Conjoncture

Les amateurs de Coca-Cola au Turkménistan sont confrontés à une conséquence très concrète de la crise économique qui frappe ce pays d'Asie centrale : le célèbre soda a disparu des étalages, poussant jeudi son producteur à démentir délaisser ce marché. "On en trouvait partout, maintenant il n'y en a plus que dans quelques magasins et le prix a flambé", soupire Merguen Kakaïev, un chauffeur de taxi de 24 ans, pour qui un repas habituel se compose d'"un pain naan et un verre de Coca-Cola".

Si Coca-Cola, présent au Turkménistan depuis 1998, a dû fermer le robinet dans cette ex-république soviétique, c'est à cause des limites draconiennes sur les conversions de devises censées garder la monnaie à flot depuis la chute en 2014 des prix des hydrocarbures, qui représentent 90% de ses exportations.

Face aux pénuries de la boisson pétillante dans ce pays, un des plus fermés du monde, le groupe américain a dû démentir jeudi son départ.

"Notre présence au Turkménistan depuis 20 ans montre notre confiance dans l'avenir et le potentiel de l'économie du pays", a assuré cette société, qui produit et distribue le Coca-Cola au Turkménistan et emploie environ 300 personnes à Achkhabat, la capitale.

"Nous continuons notre activité. Il s'agit d'une pénurie passagère", a déclaré à l'AFP une porte-parole du groupe, reconnaissant que ce dernier rencontrait des difficultés d'"approvisionnement en matières premières" dues à des "problèmes provisoires de conversion de devises".
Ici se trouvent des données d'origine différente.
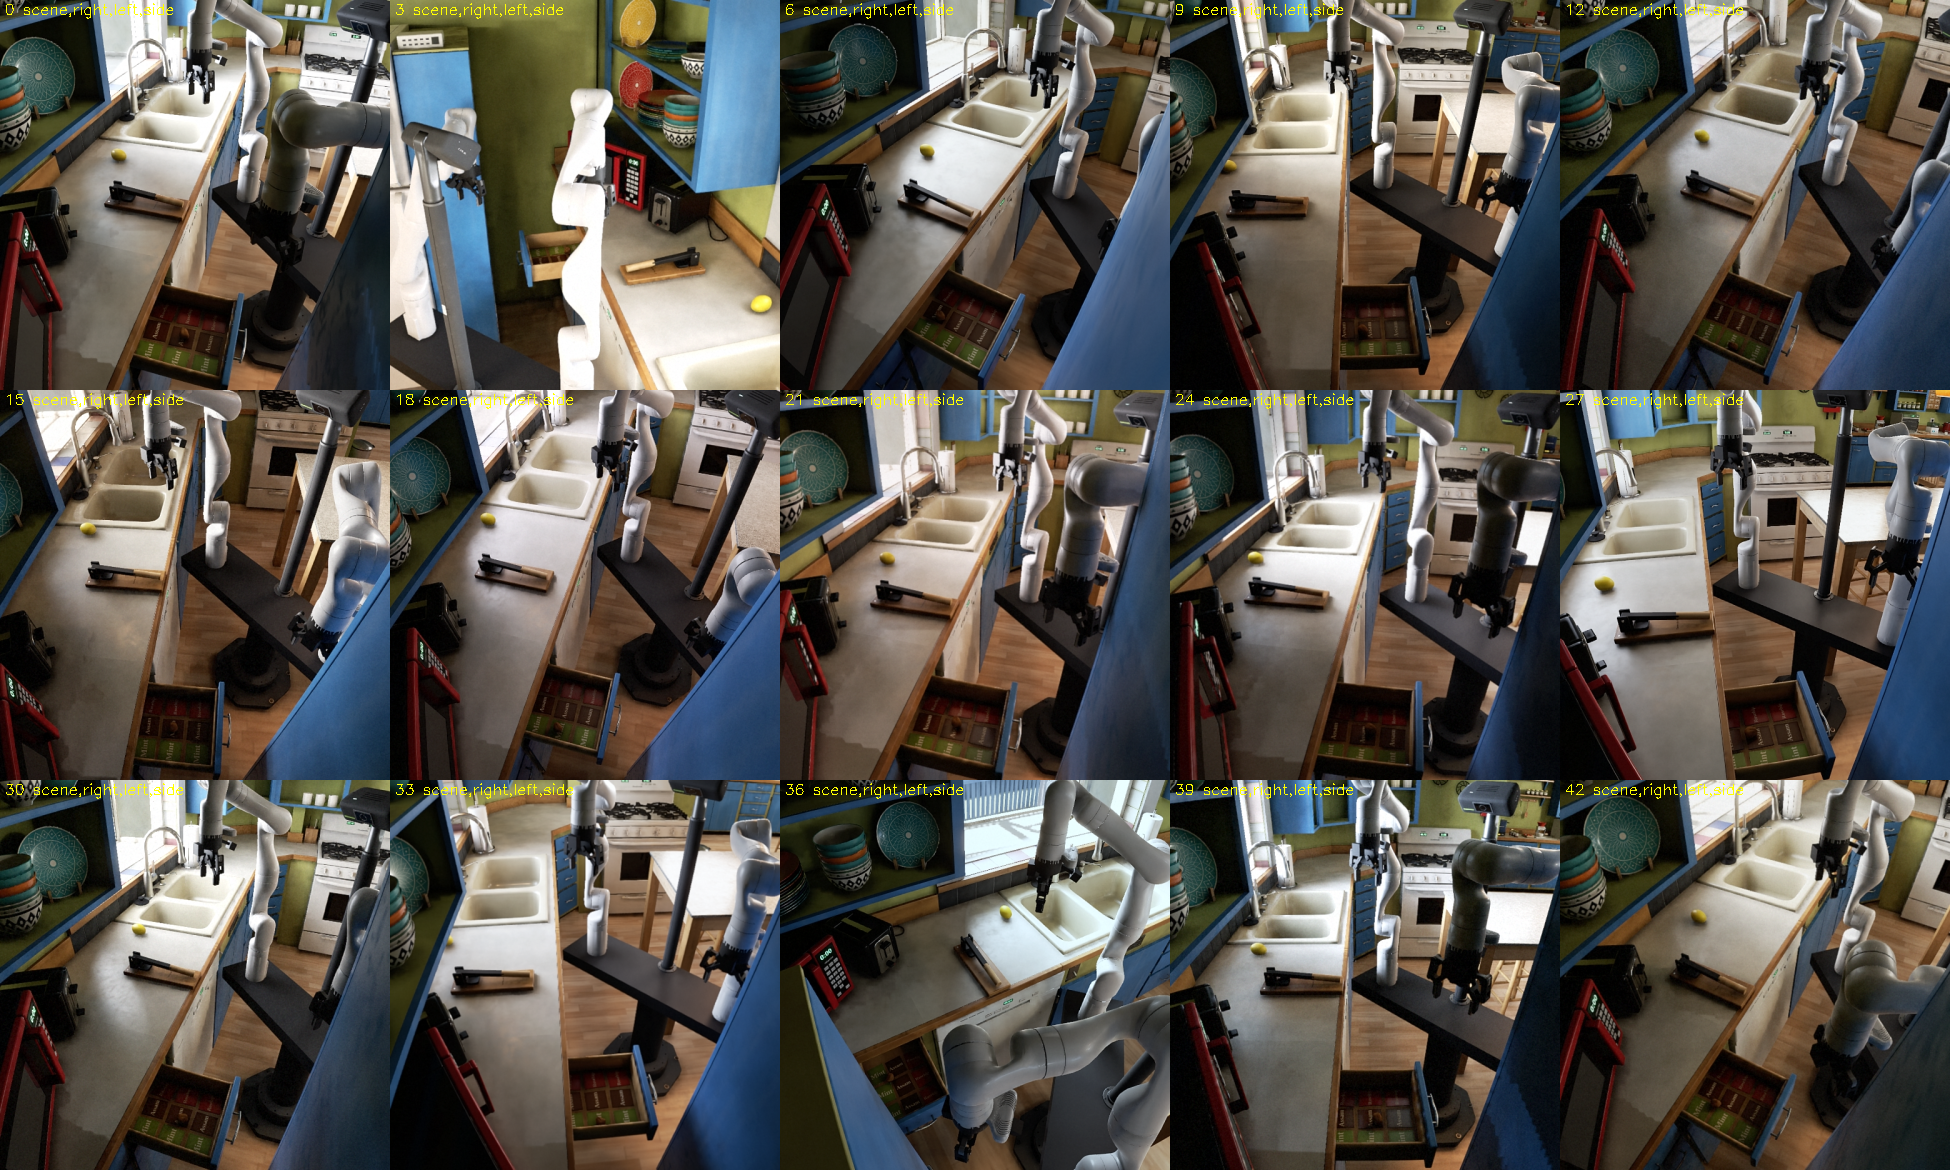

La dernière dévaluation de la monnaie locale - le manat - par le gouvernement remonte à début 2015, lorsque celle-ci avait perdu un cinquième de sa valeur. Mais la devise reste sur-évaluée et s'échange actuellement à huit manats pour un dollar au marché noir, le double du taux officiel.

Des commerçants interrogés par l'AFP dans la capitale affirment qu'ils ne peuvent plus se permettre de stocker du Coca-Cola, dont le prix a plus que doublé.